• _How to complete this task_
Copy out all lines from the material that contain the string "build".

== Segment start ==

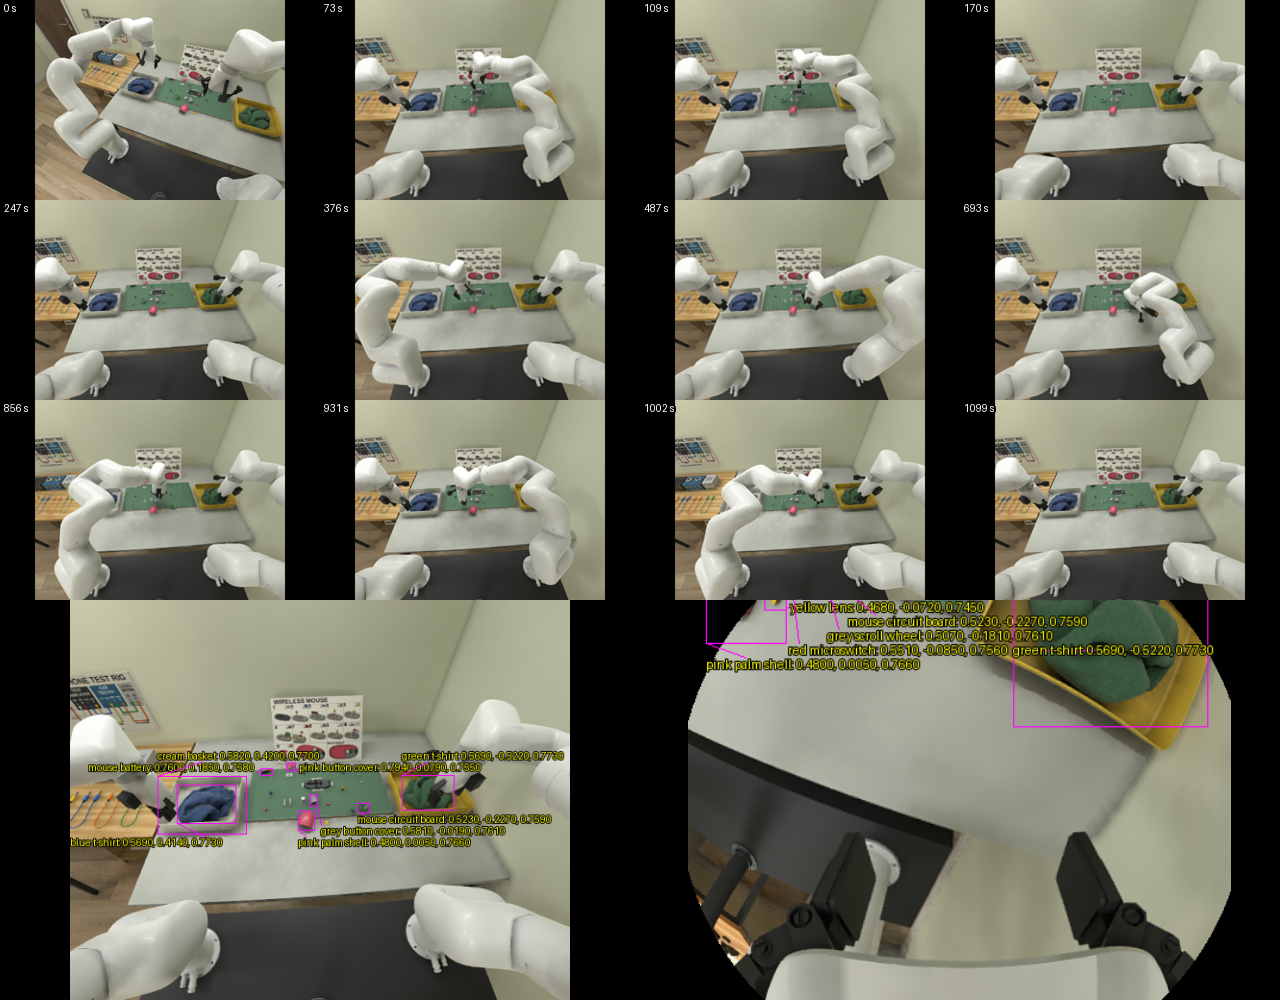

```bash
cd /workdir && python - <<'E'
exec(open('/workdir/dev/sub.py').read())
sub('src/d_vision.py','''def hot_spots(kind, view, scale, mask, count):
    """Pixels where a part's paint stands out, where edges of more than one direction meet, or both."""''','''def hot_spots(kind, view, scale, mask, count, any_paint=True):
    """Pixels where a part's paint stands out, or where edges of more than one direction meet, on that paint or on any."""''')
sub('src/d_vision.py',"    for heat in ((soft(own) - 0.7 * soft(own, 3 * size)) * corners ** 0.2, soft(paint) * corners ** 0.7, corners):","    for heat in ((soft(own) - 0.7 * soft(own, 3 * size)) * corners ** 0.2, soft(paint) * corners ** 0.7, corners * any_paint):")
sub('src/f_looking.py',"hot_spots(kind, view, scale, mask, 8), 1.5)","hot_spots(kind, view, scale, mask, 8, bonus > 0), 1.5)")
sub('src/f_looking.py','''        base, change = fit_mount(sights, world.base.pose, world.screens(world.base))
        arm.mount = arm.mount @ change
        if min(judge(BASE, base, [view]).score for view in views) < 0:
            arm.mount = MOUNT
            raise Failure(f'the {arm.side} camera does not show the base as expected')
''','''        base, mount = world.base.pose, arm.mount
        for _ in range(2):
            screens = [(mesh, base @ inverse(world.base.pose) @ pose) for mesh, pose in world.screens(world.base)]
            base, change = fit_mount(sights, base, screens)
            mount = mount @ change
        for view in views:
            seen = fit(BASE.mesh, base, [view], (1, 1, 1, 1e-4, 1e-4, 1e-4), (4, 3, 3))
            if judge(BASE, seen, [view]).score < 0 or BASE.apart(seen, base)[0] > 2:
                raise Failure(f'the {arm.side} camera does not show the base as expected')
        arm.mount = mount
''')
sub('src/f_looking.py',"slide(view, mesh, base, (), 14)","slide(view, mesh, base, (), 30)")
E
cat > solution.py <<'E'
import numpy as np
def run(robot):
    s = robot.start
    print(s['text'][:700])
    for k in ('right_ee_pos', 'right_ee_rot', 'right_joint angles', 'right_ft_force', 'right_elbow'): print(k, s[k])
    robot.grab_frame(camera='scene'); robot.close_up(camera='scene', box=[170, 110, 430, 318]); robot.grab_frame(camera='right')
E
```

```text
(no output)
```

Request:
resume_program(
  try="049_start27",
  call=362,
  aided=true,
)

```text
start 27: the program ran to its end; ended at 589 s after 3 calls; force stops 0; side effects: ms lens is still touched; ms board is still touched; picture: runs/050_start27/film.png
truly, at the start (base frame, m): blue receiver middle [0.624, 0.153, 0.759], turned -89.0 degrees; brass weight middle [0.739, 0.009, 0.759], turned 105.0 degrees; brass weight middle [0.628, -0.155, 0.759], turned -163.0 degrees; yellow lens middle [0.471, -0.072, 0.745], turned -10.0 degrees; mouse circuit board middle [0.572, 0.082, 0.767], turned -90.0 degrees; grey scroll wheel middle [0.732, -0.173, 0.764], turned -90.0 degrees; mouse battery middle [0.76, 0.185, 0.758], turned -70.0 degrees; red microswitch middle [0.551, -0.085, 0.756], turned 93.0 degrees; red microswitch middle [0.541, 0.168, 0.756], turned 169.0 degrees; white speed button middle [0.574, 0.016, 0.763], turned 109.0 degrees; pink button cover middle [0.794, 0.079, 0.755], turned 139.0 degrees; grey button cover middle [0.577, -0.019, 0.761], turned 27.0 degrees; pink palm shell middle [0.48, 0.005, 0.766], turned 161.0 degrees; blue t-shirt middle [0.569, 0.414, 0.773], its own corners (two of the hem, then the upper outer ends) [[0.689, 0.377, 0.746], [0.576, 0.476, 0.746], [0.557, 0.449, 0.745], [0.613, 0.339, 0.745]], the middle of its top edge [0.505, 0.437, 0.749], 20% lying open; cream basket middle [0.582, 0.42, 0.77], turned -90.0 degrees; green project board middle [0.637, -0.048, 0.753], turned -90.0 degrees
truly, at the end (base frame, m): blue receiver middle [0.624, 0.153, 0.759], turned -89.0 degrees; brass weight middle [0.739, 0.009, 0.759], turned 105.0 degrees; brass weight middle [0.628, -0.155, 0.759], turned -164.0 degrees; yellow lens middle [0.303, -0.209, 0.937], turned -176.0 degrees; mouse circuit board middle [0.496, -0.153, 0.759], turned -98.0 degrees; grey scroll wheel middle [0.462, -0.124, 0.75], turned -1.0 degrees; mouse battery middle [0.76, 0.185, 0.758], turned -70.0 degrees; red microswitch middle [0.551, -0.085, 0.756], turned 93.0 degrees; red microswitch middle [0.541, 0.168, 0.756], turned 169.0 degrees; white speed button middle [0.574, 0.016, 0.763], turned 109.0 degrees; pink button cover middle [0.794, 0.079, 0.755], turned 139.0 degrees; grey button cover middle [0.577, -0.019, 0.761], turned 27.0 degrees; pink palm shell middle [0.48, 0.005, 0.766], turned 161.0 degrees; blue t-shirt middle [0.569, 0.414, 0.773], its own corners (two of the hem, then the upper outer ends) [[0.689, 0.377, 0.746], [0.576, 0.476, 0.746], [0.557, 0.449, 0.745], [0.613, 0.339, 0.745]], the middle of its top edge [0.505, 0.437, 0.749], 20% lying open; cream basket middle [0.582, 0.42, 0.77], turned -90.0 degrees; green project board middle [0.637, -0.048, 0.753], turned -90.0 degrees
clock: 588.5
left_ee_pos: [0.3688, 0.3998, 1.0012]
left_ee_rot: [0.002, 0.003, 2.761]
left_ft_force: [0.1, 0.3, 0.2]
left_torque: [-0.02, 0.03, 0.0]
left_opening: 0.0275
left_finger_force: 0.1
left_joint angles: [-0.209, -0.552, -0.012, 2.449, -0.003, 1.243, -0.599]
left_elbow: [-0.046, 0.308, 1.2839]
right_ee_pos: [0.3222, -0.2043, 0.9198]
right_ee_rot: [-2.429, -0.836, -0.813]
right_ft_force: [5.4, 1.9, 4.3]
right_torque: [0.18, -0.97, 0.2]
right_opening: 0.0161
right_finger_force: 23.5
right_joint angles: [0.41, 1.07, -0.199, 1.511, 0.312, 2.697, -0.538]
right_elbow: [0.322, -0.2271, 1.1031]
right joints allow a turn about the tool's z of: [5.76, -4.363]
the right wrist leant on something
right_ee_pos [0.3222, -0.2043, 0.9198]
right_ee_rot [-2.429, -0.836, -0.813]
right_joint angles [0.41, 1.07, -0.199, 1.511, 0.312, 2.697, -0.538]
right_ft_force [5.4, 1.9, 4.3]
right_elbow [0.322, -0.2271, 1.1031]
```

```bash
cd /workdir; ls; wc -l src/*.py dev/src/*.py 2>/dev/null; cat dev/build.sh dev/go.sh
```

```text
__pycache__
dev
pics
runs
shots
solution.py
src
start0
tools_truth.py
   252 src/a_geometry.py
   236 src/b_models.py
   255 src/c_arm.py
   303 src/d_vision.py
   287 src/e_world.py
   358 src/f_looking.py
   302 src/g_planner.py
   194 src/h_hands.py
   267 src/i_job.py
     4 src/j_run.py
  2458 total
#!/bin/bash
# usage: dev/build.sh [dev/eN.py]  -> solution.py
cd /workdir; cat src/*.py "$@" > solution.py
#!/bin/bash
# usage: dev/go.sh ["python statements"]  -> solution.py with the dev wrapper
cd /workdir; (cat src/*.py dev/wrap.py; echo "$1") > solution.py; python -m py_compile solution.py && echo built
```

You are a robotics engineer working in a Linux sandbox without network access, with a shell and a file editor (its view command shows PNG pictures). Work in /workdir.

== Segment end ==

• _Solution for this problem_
cd /workdir; ls; wc -l src/*.py dev/src/*.py 2>/dev/null; cat dev/build.sh dev/go.sh
# usage: dev/build.sh [dev/eN.py]  -> solution.py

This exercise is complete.